I am a member of Georgia’s journalism community. The response I have seen to date is not a positive reflection on your publication. I expect a prompt response acknowledging that you have received this invoice and that you are working to address my concerns.

Thank you.

– Dan Whisenhunt

So why would I share this with you? Well, aside from wanting to show the absurdity of the situation, I also think that Mr. Winters and his organization are taking advantage of my circumstances. Unlike the Times Herald, I do not have connections in the Georgia Press Association or a team of lawyers who can nickel-and-dime people who infringe on my copyright. The only other recourse I have is this website that I have built through my own hard, tedious work.

Mr. Winters seems to think that my status as a smaller publisher makes my copyright less valid than that of his publication. I doubt the Times Herald would pluck articles from its competitors or publications like The New York Times without some prior arrangement. Bigger publications with more resources simply wouldn’t stand for it.

I’m punching above my weight. But that doesn’t mean I won’t fight back.

Mr. Winters and other publishers need a wakeup call. Just because you gave me a byline on your website, it does not make it OK to take my work and use it without my permission. I don’t know what additional information I could provide that will make that any clearer for you.

I hope for the sake of the industry that your peers don’t share your view.

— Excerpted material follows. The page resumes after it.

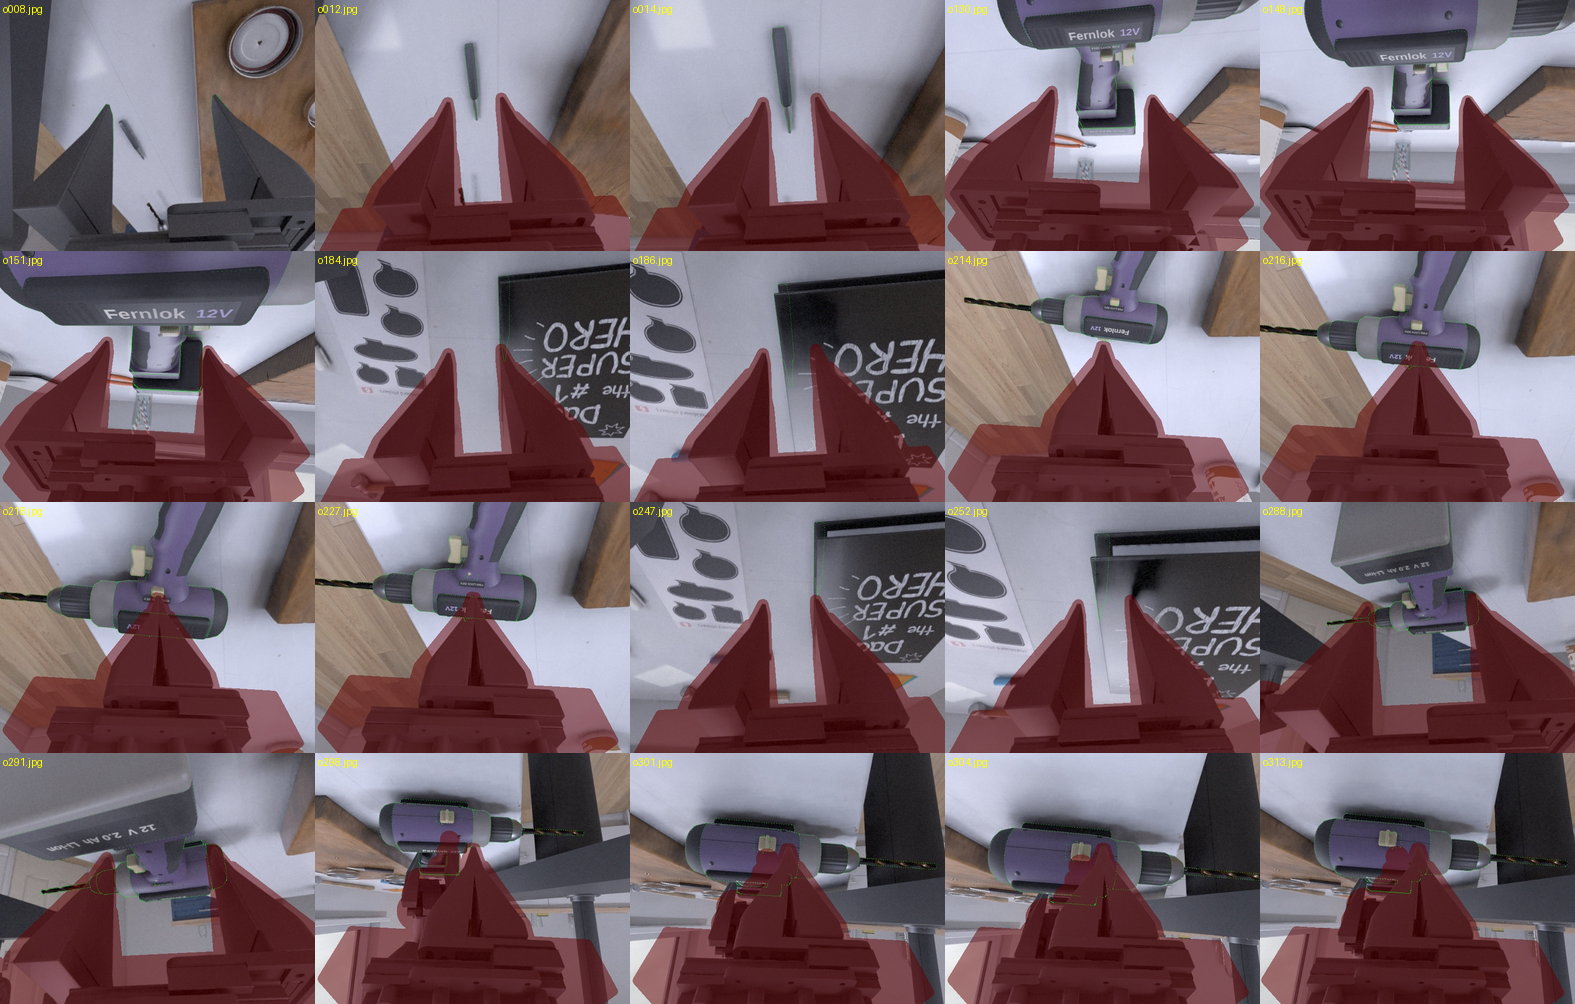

We’ll find out soon enough.

UPDATE, 10:17 am on 5/14: The Georgia Press Association has contacted me to let me know that they won’t be weighing in on this issue.

I received this email from GPA President Eric Denty:

Mr. Whisenhunt,
 
Your communication has been received. Since this appears to be a dispute about which you and The Newnan Times Herald have different views, I do not expect the Georgia Press Association to become involved in it. 
 
Sincerely,
Eric Denty
President
Georgia Press Association

He’s correct about that. We do have differing views. I think taking someone’s content without permission is wrong and the Times Herald doesn’t. Here is my response to Mr. Denty:

No one expects to have to take a stand, but sometimes it’s just something you have to do. I am disappointed that you would ignore such blatant misbehavior by one of your own board members. Forgive the cliche, but your silence speaks volumes.

I wish I could say Mr. Denty’s response surprises me, but the truth is that the journalism industry in Georgia tends to circle the wagons whenever it is criticized. The Twitter page for the Georgia Press Association says the organization is charged with, “Promoting the interests & well-being of Georgia’s newspaper industry.”

How does Mr. Denty’s response further that mission? Or does Decaturish not count because it is an online-only publication?

The GPA is taking a pass on a question that should be easy to answer. That should make all journalists and publishers in Georgia very concerned.

LAST UPDATE, 4:41 pm, on 5/14: I would like to thank everyone who has commented here and shared this post. I believe this is an issue that in general doesn’t receive enough attention, and there are clearly people who share my concerns. I’m not satisfied with the responses of the Times Herald or Georgia Press Association because both imply our disagreement is a simple difference opinion. If it were only that, I wouldn’t have raised any sand about it. There need to be clear guidelines about what is and isn’t acceptable practice with regard to the work of other content creators as we confront the challenges of journalism in the digital age. I think GPA is responsible for setting the tone on these matters, but they have declined to do so in this instance. I think it’s a missed opportunity.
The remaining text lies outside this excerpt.